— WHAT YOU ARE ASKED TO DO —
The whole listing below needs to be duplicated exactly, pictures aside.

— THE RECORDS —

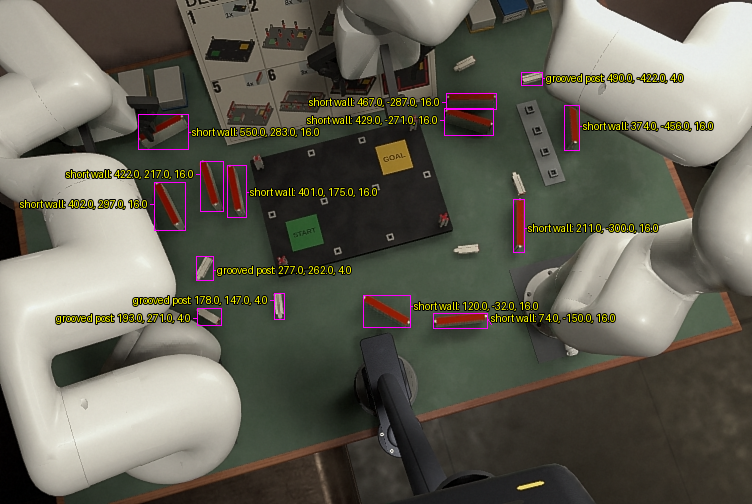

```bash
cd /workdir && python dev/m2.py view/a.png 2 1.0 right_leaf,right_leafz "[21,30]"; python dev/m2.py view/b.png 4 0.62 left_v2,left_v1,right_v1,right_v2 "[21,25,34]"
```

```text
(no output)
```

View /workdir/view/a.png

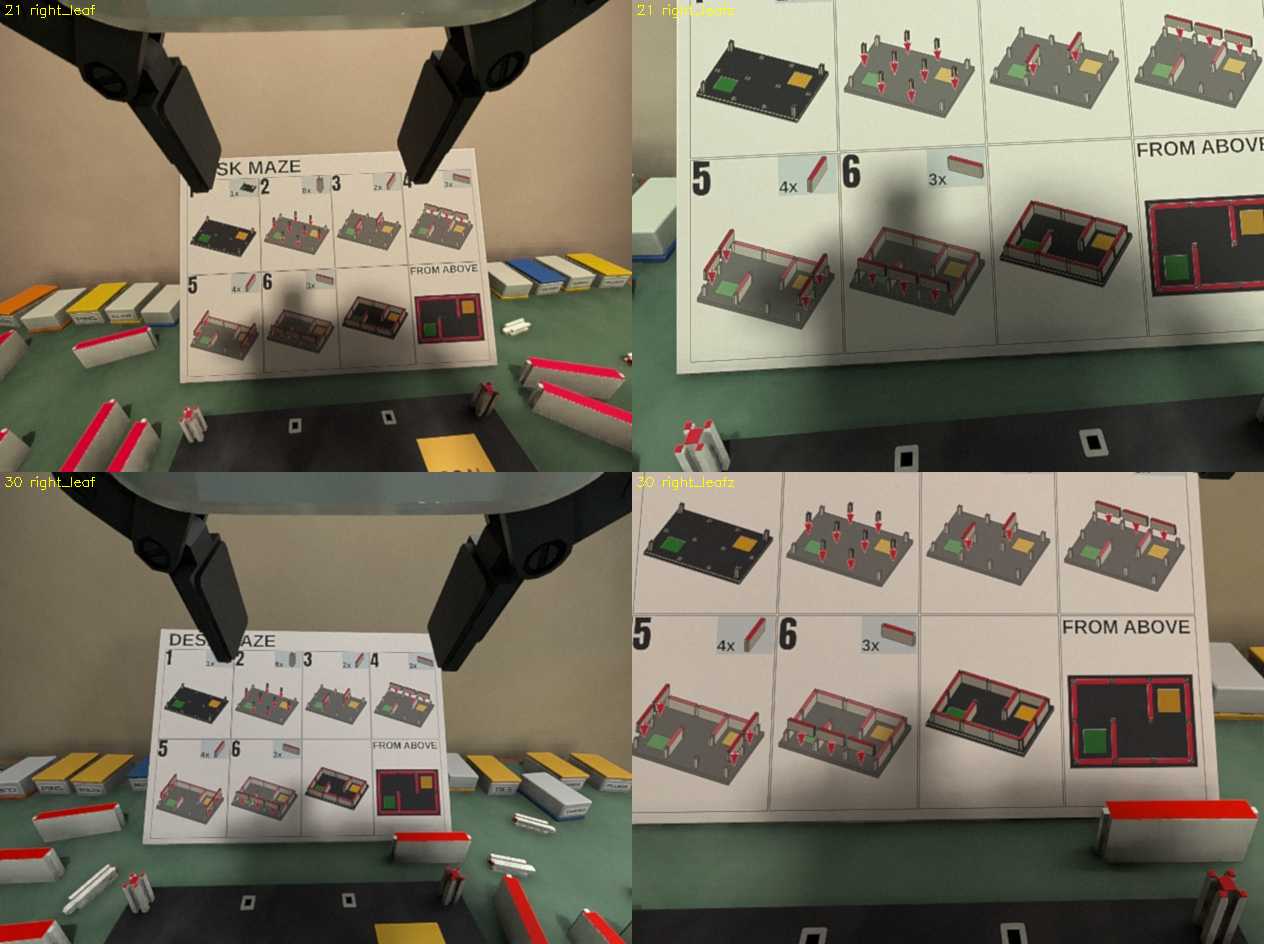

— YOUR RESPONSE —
```bash
cd /workdir && python dev/m2.py view/a.png 2 1.0 right_leaf,right_leafz "[21,30]"; python dev/m2.py view/b.png 4 0.62 left_v2,left_v1,right_v1,right_v2 "[21,25,34]"
```

```text
(no output)
```

View /workdir/view/a.png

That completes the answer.